We certainly support the president's efforts to ensure that women be included in the negotiations for a new government in Afghanistan -- this will be key to rebuilding a nation that has suffered so much in the past two decades. But if he is sincere, the president must apply this important concept of freedom to women everywhere and repeal the global gag rule.
-- Barbara A. Zdravecky, president and chief executive officer, Planned Parenthood of Southwest and Central Florida Inc., Sarasota
Re: Where the sea used to be, Dec. 2:
The evaporation of the Aral Sea in the former Soviet Union is a crime against the environment, but it is also a testament to the durability of a power elite convinced of its own invincibility -- until the world around its economic development schemes fell apart. In Russia, those officials are long gone and the ordinary people who could not escape are left with a wasteland. It is a familiar story.
Sadly, massive infrastructure and engineering projects remain a popular tool of politicians in the developing world despite long-term environmental and economic devastation that could be predicted by the way the Soviets justified draining a vast freshwater sea in order to build cotton production.
Before we thank our stars we do not live there, the Aral Sea catastrophe leads us to question our own, man-made water supply crises: the dried lake beds in Pasco and Hillsborough, dying Lake Okeechobee, the polluted aquifers in Miami-Dade. The bill is coming due on our own exploitation of our freshwater to accommodate cities, sprawl and big agriculture.
The enormous political force fueled by an internal logic of continuous building and development, continuous campaign contributions, continuous sprawl, depends on defering today's costs.

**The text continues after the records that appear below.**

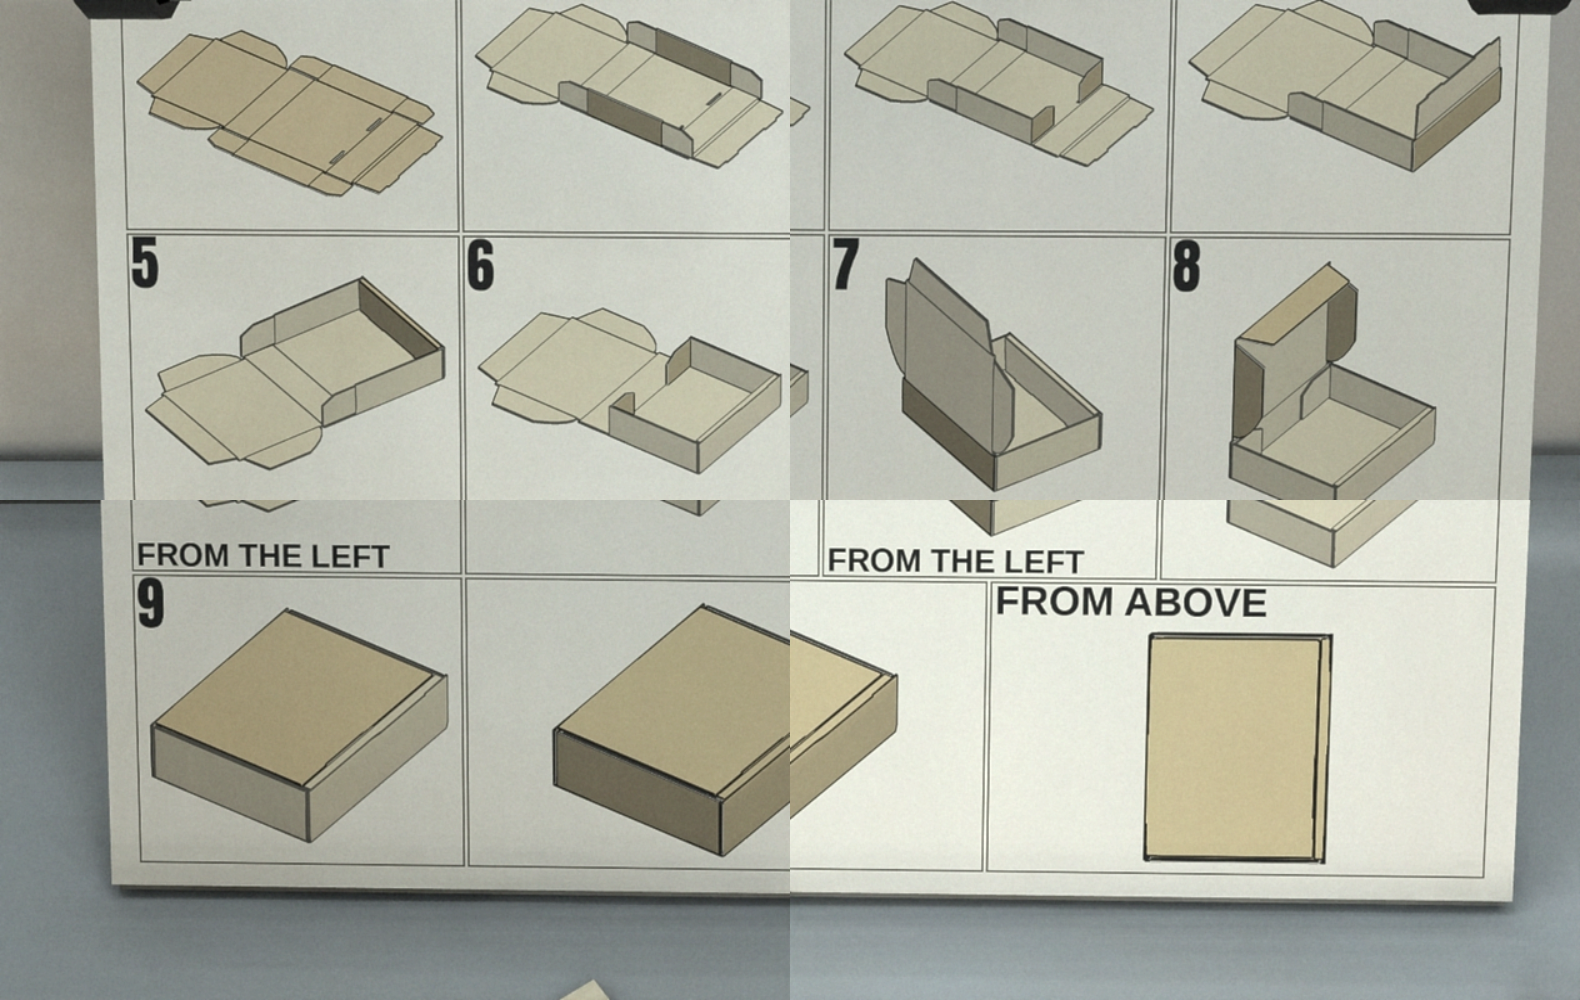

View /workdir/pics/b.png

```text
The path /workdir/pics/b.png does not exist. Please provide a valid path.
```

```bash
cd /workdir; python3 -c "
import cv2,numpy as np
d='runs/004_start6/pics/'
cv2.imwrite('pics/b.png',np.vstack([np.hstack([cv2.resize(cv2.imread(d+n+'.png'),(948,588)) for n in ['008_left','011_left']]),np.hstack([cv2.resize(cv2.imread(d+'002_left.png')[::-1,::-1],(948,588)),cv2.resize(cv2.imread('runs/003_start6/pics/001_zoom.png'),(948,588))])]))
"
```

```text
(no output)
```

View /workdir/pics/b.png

The Soviet planners who created the Aral Sea catastrophe were plumb stupid. Are the politicians we elect any different or only different by a matter of degrees?
-- Alan Farago, Coral Gables
Re: School case requires candor, Dec. 2.
I applaud your editorial on Hillsborough County Schools' latest fiasco. The community deserves to hear operations director Doug Erwin reveal his efforts to report possible criminal behavior within his department to his superiors.
When our elected School Board members and administrators deny one of their most reputable and successful employees the opportunity to speak at a public meeting, the suspicion of wrongdoing belongs on them.
With a third investigation of wrongdoing within the system, they might also be reminded that hiring investigators and attorneys to determine possible criminal intent is not what teachers, parents, and students had in mind for educational spending.
The Times should be commended for pressing the district for records in this case, and the community should not take "no" for an answer.